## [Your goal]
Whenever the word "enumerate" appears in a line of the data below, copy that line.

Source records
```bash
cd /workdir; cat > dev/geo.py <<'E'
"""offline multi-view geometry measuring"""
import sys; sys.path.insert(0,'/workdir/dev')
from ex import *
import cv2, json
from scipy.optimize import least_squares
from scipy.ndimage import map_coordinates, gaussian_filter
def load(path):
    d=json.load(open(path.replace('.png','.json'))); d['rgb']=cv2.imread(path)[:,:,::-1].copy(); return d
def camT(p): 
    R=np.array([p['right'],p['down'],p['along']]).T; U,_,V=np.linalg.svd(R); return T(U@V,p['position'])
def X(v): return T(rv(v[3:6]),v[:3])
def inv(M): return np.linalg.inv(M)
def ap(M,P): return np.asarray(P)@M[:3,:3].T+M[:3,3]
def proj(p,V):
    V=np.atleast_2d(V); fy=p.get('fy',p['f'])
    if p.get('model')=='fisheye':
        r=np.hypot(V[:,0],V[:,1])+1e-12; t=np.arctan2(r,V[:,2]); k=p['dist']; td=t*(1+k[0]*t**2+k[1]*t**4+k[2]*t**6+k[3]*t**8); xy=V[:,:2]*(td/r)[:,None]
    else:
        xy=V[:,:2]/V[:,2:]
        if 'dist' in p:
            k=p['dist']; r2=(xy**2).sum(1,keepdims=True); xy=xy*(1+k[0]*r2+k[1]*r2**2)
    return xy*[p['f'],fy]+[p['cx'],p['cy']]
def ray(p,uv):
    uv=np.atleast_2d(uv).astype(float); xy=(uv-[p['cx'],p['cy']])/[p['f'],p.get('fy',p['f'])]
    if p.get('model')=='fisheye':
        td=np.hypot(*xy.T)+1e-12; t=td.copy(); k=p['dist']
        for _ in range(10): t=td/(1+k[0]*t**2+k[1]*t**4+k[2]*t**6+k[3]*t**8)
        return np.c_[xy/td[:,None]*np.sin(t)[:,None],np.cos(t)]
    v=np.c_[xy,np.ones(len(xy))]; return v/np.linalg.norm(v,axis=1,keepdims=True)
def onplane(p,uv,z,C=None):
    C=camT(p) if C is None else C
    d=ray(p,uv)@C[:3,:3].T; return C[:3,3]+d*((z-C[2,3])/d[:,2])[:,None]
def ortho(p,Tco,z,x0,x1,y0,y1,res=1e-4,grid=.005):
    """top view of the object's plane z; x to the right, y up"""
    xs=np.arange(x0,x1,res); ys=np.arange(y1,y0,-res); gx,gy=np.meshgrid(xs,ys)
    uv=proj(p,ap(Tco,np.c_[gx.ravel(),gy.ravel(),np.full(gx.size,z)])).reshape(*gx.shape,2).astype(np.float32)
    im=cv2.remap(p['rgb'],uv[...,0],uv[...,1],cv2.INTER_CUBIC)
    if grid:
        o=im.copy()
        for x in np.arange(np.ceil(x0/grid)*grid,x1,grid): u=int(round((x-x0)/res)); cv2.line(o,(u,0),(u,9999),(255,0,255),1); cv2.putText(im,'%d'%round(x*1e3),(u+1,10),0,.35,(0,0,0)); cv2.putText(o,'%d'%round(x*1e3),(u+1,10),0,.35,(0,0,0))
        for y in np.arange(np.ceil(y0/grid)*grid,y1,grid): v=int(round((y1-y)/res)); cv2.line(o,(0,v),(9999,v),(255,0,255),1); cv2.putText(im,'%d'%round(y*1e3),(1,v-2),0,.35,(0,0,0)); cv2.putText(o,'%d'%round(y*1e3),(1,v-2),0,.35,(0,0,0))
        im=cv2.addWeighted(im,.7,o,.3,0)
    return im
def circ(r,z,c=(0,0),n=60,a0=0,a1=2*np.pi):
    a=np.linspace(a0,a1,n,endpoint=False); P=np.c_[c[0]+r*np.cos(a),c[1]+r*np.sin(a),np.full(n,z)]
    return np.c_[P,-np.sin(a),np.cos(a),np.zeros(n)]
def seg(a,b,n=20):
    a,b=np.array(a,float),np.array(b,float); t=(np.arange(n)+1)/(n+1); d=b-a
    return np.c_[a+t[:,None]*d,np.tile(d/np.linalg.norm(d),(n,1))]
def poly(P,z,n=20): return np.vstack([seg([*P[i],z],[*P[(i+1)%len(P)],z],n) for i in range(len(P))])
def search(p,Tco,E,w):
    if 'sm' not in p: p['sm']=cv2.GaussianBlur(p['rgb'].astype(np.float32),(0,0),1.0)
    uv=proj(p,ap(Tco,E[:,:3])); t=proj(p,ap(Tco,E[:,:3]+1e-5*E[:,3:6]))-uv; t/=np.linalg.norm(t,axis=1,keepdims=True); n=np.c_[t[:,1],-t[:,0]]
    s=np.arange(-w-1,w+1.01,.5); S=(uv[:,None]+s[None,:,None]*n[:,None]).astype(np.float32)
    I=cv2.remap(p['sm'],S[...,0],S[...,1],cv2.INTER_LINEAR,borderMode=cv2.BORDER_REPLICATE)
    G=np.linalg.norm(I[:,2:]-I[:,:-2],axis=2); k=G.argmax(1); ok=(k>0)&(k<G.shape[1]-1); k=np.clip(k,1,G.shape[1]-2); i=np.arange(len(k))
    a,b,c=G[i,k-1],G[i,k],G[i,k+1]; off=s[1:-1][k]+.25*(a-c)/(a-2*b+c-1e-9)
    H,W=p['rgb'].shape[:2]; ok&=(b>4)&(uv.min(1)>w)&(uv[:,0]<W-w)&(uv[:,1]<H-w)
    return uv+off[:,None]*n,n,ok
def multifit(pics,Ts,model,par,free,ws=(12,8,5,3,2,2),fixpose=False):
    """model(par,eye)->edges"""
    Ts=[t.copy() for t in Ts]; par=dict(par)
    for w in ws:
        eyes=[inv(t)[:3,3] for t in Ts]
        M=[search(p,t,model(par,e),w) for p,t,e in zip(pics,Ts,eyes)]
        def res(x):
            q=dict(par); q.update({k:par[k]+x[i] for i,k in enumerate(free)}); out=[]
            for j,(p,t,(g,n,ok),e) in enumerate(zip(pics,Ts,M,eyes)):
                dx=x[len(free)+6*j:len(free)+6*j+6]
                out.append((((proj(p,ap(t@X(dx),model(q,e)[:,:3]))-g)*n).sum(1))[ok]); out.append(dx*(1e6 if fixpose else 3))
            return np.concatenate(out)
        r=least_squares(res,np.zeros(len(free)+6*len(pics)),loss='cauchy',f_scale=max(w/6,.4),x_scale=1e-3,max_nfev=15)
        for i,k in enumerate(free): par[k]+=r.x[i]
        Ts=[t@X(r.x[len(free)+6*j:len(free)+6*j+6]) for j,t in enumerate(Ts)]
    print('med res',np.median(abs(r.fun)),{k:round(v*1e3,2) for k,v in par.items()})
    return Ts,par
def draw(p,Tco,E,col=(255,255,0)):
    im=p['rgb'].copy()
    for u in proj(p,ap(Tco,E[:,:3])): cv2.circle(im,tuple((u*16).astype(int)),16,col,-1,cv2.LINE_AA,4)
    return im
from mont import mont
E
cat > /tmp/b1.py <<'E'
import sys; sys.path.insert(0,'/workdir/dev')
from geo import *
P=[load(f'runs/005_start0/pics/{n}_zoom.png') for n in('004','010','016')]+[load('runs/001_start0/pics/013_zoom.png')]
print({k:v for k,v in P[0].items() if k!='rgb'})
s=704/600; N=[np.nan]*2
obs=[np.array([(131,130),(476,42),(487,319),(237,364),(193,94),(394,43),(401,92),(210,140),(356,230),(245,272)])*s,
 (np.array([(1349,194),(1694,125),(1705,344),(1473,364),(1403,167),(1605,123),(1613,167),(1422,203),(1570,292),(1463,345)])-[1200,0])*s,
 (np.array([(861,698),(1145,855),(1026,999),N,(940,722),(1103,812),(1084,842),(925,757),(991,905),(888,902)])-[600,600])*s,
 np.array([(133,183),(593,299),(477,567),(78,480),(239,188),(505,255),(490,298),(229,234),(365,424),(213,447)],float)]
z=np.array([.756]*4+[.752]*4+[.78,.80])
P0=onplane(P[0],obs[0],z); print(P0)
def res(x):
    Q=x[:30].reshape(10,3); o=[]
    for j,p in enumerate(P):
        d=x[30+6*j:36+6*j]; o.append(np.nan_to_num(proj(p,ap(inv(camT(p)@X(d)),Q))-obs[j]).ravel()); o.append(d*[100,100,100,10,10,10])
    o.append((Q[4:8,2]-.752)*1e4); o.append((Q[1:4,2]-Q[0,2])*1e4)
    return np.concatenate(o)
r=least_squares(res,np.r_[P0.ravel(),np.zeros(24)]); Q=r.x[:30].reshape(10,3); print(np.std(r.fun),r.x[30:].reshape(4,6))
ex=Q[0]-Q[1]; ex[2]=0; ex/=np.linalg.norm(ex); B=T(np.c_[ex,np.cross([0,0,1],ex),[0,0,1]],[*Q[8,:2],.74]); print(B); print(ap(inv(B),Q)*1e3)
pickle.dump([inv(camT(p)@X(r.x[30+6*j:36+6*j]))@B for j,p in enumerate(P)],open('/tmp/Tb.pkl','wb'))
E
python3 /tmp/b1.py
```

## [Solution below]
            q=dict(par); q.update({k:par[k]+x[i] for i,k in enumerate(free)}); out=[]
            for j,(p,t,(g,n,ok),e) in enumerate(zip(pics,Ts,M,eyes)):
        for i,k in enumerate(free): par[k]+=r.x[i]
        Ts=[t@X(r.x[len(free)+6*j:len(free)+6*j+6]) for j,t in enumerate(Ts)]
    for j,p in enumerate(P):
pickle.dump([inv(camT(p)@X(r.x[30+6*j:36+6*j]))@B for j,p in enumerate(P)],open('/tmp/Tb.pkl','wb'))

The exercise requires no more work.